А за окнами, за цветными стеклами – свежая цветочная тишина, теплые тени под соснами, а полуденное озеро налилось синевой, искрится и блещет сквозь ветки, все в солнечных пятнах, в бегучих клиньях светлой ряби… А мы здесь, взаперти, стол покрыт зеленой бумагой, кнопки заржавели за зиму, чернильные пятна отливают казенной лиловой радугой. И все, что Женечка говорит, – скучно, правильно, давно известно. Шла бы она в сад или кофе пить! «Женечка, долго еще?» – «Подлежащее подчеркни одной чертой, сказуемое – двумя…» – «Женечка, лето кончится!» Ивовое кресло тягуче вздыхает, голубые глаза смотрят со спокойной укоризной, голос нетороплив: «Делу время, потехе час… Век живи – век учись… Без труда…»

Ах, неужели ей некуда спешить!..

…Вянет вечер, остывает дорожная пыль, далеко-далеко лают собаки. Мы лежим в постелях, на прохладных подушках, слушая вздохи и шорохи остывающего дня, шепоты дверей, приглушенный смех. С чердака легче тени, тише пыли, кружась, опускаются сны, наплывают прозрачной волной, путают бывшее с небывшим.
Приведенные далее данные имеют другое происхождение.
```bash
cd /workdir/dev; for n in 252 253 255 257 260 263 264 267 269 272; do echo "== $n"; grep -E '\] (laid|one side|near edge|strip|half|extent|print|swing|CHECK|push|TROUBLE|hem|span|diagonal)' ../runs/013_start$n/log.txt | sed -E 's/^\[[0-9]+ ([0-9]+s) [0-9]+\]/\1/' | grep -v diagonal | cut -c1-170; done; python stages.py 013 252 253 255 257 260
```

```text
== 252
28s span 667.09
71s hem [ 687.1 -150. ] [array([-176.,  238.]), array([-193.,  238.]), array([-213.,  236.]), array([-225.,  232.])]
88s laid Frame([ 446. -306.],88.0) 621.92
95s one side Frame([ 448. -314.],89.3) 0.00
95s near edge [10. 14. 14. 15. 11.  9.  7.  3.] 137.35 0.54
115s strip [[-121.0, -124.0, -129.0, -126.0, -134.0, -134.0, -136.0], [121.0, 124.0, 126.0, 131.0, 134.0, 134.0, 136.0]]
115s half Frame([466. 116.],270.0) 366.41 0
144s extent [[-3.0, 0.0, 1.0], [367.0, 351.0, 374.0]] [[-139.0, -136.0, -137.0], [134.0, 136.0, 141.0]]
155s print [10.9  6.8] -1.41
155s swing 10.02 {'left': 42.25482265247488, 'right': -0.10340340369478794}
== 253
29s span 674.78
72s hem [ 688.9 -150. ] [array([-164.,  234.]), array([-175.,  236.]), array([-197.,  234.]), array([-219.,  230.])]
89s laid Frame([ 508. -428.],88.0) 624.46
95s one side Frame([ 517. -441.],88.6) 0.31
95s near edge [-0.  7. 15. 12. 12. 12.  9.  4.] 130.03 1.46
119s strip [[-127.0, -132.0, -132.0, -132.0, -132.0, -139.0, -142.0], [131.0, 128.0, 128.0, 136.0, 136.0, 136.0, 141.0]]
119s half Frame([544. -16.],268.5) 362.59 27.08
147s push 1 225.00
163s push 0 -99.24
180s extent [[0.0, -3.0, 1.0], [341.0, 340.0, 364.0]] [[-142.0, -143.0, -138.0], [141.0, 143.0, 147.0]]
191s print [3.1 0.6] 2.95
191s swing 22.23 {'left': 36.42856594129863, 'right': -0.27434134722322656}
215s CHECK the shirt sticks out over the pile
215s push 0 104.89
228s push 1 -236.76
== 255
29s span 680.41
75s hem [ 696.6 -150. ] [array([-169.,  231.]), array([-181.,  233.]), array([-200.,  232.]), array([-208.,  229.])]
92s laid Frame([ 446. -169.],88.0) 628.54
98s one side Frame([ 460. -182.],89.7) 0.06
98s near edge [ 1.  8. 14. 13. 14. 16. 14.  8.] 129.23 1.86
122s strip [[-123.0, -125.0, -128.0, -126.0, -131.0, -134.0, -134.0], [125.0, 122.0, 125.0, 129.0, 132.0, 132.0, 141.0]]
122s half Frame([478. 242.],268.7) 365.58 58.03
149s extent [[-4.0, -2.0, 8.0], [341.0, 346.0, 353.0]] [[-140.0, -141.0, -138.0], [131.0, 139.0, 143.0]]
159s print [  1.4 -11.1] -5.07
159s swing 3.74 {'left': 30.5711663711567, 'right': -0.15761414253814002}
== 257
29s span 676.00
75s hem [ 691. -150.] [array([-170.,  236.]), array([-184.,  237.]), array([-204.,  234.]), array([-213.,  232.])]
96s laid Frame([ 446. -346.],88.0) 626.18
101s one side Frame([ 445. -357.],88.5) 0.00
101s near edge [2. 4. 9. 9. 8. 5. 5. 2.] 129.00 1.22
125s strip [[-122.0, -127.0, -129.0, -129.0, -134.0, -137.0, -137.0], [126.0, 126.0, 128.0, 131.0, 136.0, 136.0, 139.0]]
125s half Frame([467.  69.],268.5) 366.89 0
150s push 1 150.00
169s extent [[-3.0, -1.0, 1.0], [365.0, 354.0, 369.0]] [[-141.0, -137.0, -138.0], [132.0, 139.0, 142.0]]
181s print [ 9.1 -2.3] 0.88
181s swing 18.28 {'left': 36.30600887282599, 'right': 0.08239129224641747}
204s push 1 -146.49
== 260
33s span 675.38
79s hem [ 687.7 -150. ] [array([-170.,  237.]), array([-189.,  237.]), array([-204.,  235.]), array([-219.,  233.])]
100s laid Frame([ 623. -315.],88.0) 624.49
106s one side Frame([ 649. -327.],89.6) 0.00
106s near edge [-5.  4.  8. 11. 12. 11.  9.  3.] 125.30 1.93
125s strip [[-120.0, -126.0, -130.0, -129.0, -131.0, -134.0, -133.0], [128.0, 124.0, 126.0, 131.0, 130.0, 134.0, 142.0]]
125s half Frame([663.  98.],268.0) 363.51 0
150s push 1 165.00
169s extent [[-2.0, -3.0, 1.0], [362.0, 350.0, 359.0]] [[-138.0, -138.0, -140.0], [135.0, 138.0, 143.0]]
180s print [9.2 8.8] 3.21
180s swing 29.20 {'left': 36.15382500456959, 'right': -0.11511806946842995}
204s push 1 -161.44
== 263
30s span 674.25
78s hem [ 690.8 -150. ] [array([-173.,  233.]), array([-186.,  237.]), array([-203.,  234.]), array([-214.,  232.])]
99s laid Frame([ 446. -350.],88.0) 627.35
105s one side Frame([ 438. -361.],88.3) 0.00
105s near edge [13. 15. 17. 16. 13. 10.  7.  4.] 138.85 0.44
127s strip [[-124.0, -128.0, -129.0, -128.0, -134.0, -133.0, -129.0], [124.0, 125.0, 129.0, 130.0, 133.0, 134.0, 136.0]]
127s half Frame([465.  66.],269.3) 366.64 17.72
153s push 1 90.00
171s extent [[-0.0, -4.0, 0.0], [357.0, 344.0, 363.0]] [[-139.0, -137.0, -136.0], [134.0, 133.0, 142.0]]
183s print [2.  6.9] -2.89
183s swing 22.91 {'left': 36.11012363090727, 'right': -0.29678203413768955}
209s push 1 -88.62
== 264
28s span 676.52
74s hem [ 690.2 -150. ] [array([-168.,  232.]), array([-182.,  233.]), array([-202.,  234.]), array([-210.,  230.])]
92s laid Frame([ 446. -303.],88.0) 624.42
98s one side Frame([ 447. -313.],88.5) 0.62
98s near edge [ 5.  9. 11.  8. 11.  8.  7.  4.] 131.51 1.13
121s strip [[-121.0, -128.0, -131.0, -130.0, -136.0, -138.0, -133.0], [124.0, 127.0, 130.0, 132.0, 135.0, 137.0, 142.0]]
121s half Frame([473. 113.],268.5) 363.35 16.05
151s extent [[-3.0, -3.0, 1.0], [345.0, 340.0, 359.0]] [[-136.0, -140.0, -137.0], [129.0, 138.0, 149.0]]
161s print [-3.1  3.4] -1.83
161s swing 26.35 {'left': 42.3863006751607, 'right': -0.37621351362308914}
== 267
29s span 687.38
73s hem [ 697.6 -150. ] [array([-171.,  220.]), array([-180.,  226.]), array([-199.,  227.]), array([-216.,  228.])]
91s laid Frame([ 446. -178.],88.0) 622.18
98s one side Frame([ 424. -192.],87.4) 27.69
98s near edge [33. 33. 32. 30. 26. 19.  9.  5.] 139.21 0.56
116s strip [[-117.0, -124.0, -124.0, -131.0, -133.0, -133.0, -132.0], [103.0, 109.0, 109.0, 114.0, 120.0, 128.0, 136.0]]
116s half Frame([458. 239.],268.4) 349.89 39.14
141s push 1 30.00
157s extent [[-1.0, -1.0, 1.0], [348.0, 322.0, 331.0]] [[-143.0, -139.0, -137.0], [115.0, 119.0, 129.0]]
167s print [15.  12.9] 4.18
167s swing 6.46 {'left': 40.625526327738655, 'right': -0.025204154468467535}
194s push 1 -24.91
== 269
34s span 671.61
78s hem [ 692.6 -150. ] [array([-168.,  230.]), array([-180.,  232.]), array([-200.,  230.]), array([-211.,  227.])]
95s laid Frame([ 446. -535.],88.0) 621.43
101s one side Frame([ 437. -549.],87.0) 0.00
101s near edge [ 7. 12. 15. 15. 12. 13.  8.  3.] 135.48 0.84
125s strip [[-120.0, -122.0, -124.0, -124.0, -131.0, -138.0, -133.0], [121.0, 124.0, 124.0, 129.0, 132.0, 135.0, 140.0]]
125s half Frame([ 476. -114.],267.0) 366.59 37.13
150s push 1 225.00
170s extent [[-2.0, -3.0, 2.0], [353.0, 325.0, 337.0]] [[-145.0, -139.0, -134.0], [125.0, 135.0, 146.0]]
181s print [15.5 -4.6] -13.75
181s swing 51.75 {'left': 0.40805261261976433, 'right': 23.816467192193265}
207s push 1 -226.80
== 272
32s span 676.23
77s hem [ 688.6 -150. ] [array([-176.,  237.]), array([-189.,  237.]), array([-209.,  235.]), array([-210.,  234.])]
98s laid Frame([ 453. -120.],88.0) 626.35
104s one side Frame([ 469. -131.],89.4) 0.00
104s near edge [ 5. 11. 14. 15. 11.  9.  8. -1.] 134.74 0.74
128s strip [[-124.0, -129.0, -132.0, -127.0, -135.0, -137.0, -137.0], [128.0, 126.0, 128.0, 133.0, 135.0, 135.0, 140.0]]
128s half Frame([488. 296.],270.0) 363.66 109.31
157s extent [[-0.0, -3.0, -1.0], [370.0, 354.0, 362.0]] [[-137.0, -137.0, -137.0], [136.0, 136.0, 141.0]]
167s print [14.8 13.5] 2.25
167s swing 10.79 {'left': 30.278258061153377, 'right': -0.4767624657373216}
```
Постукивая, поскрипывая и шелестя, нашаривая дорогу сквозь сумрак дома, Женечка пробирается к нашим кроватям, чтобы, усевшись поудобнее, повести нескончаемый рассказ о давно минувших годах, о детях, которых она учила и любила, о ветре, разбросавшем их по огромному свету – кто исчез, кто вырос и забыл, кто рассыпался в прах. Теплой тенью кружатся сны, из незримого облачка мыла и мяты доносится лишь ее голос, улыбающийся, соболезнующий и мягкий, то воркующий, то восхищенный, неторопливый, как блаженный июньский день. Прозрачные видения плавают в полусонной воде, выплывает далекий мальчик, темноглазый, светловолосый старинный мальчик, который вот так же, давным-давно, в каком-то растаявшем неправдоподобном году, лежа в головокружительно далекой белой кровати, слушал журчание Женечкиных слов, журчание, взлет и падение голоса, качание лодки по волнам дремоты, слипались его глаза, разжимались пальцы, приоткрывался безмолствующий рот, – ибо темноглазый мальчик был нем, оттого и пригласили Женечку – жалеть, любить, баюкать, ухаживать, журчать сказками о темных лесах, о коте и волке, о сиротском житии семерых козлят, – мальчик засыпал, и немота его сливалась с немотой ночи, и ладья его кровати уплывала по темной воде под низкие своды сна.

В нашем доме Женечка появилась с незапамятных времен, и сквозь тьму младенчества я различаю голубой ее взгляд, склонившийся надо мной в тот день, когда, как водится, собрались добрые феи с дарами и напутствиями новорожденной. Я не знаю, какой дар она предназначила для меня: среди изобилия даров, называемого жизнью, Женечкин дар, скромный и маленький, легко мог затеряться, а может быть, ей нечего было предложить, кроме себя самой, кроме ровного сияния любви и покоя, исходившего из ее гладкой и ясной души.

Раз она подарила кому-то из нас, своих девочек, красивую коробку, пышную, атласную, с голубыми конвертами для любовных писем. И, откинув крышку, дрогнувшую и натянувшую шелковые голубые вожжи, смущаясь, написала на внутренней ее, скрытой от праздных глаз стороне ясным своим учительским почерком: «Если б ты совета спросила, я дала бы один, единый: не желай быть самой красивой, пожелай быть самой любимой». И мы пожелали. Но ничего из этого, конечно, не вышло, как не вышло и у самой Женечки.